I wanted to burn to learn. I needed to burn to learn. I grew up too sheltered, and I was too fearful of life, and my tribethink made me stick behind the wall called “safety”, and not venture out into the world. Now we are getting to the good part – how did I break out of this wall?

Inspiration

I was inspired. I didn’t get frightened out of it. I didn’t get cornered into the need to earn lots of money or fight to survive. Because I was inspired and I made the choice, I couldn’t and wouldn’t turn back. Because I had made the decisions to walk down these paths, I knew I wanted to keep going. The pain didn’t matter, for I had a purpose in mind.

I asked myself at age 24, having met amazing people like Derek SiversRandolf ArriolaChristian McBrideSteve Thornton, some CEOs I won’t name, and realised that I personally knew a number of heavyweights in the academics and the business scene, what I could do to be like them.

I had just left medical school on a leave of absence due to depression at that time, and was seeking meaning, literally through the book “Man’s Search for Meaning” by Viktor Frankl. I had all these people that I met and looked up to, and I was wondering where medicine would lead me to. This is when I realised that when I’m 30, I’d not be anywhere closer to my goals if I continued in Medicine and got stuck in the system. However, if I went out and tried my luck, I might actually make headway.

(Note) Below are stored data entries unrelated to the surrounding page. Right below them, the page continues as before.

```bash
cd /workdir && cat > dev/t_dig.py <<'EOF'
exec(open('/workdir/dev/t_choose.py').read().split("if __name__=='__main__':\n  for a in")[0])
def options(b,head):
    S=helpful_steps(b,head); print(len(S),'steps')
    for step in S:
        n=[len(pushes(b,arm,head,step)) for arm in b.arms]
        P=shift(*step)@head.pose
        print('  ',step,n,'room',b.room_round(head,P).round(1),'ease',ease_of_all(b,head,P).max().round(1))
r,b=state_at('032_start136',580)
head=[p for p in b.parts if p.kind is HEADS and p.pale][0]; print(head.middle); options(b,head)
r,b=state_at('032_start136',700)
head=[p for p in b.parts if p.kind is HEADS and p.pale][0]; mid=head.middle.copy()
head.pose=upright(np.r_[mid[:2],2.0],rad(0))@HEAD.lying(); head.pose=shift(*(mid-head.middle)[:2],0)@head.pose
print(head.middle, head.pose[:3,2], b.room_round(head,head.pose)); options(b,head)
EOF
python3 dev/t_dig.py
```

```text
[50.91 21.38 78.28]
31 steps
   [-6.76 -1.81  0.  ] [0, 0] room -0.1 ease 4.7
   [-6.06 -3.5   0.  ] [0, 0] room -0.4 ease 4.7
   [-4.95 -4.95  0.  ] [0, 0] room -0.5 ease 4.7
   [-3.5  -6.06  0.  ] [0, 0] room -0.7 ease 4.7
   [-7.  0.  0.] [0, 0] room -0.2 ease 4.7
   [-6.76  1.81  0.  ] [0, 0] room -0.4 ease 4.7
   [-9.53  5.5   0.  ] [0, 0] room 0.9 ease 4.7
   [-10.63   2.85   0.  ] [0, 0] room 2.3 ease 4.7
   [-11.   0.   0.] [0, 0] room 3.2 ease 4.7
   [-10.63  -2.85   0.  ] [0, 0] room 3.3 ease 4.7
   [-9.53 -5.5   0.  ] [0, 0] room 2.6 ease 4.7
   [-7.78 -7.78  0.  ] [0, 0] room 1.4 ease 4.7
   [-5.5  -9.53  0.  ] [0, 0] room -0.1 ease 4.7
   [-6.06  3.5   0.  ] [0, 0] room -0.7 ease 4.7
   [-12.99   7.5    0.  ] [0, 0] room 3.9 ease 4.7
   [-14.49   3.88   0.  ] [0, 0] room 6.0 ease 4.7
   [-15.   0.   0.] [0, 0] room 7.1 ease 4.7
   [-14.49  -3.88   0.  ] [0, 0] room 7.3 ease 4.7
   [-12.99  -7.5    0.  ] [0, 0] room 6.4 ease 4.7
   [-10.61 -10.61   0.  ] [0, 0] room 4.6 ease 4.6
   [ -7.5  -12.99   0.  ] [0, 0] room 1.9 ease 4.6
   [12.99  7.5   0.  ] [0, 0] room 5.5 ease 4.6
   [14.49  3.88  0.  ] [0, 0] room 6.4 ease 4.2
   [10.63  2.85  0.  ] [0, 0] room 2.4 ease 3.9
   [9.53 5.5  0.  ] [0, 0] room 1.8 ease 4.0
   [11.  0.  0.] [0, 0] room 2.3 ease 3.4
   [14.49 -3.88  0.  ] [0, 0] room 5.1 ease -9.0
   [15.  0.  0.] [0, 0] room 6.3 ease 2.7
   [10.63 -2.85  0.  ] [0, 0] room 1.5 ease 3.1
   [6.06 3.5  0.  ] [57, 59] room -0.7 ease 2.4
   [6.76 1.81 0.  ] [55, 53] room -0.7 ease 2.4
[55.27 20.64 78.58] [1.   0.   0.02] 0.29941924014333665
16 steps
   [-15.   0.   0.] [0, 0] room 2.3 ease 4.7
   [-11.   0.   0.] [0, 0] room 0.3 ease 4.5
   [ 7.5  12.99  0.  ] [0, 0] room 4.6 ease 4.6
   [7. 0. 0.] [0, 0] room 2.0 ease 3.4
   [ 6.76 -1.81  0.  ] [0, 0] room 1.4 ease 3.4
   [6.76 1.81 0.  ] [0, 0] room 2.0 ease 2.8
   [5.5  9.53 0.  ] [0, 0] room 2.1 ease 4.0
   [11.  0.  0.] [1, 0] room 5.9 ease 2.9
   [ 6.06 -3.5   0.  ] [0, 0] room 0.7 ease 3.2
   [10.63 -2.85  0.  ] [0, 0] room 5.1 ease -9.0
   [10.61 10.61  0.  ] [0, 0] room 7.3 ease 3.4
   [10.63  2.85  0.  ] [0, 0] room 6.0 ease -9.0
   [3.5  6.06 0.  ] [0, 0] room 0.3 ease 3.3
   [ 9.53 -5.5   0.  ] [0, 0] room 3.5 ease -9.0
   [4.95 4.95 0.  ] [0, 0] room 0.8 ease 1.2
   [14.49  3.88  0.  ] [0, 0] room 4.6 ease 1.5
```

It was inspiration that drove me to start my first studio, learn recording and production, and teach music. It was inspiration that drove me to jump into business consultancy and web and app creation and the event space business. It was never fear. Yes, part of it was being conned, but I always learned so fast I would outwit the conman, and leave within less than 6 months (that was the longest).

It helped me pivot. It helped me stay unjaded. It helped me become a better person and affect lives of all the people I met through the years. It made me still the person that can’t do evil stuff on RPG games just because I feel terrible for doing it. It made me maintain my youth rather than kill it. It made me still see the beauty of this world.

Antidote To The World’s Problems

If tribethink is poison, inspiration is the antidote. But inspiration comes with a lot of other things, it requires people to see possibilities (which is really hard if your tribethink is too strong), see progress in themselves (which is really hard if they self-judge all the time), and accept themselves as is.

It is like everything that our media does is to try to stop that.

Which is why I wanted to create Undelusional. We’re meant to be that antidote. Rather than poking holes at the system and just telling them what they’re doing wrong (which is what everyone does), or simply being jaded like everyone else and just working in the system, I want Undelusional to be showcased as the alternative life that we can have.

There are movements like this, like Humans of New York, Human Kindness Foundation, Singapore Kindness Movement, etc. but they don’t give you the context of how this can affect your daily life. Undelusional will do that. Undelusional is meant to create the web of inspiration and healing for us to get there.

It’s not that tribethink is bad. It is the source of our problems – everything from climate change to terrorism and wars. However, the solution at the end of it is clear – human annihilation. It is just that humans cease to exist as they are, and lose all the progress they’ve made.

I just want us to be more than that. It seems like the inevitable now, but it is possible to stop it from happening if we inspire every person who comes our way to break out of the spell of tribethink. That’s what I believe great sages like Buddha, Prophet Muhammad, Jesus, and all the different religious leaders came down to Earth for – to model the way, to show the way. Of course, as humans, we often take what we want and just run with it, not realising we need the full picture.

Undelusional aims to give the full picture (we aren’t there yet) so we can solve the real deepest issues from the basis of people’s hearts, not from their actions. It starts by being people who know where their intentions lie and from there taking action, not taking action before checking back with their intentions on their deathbeds.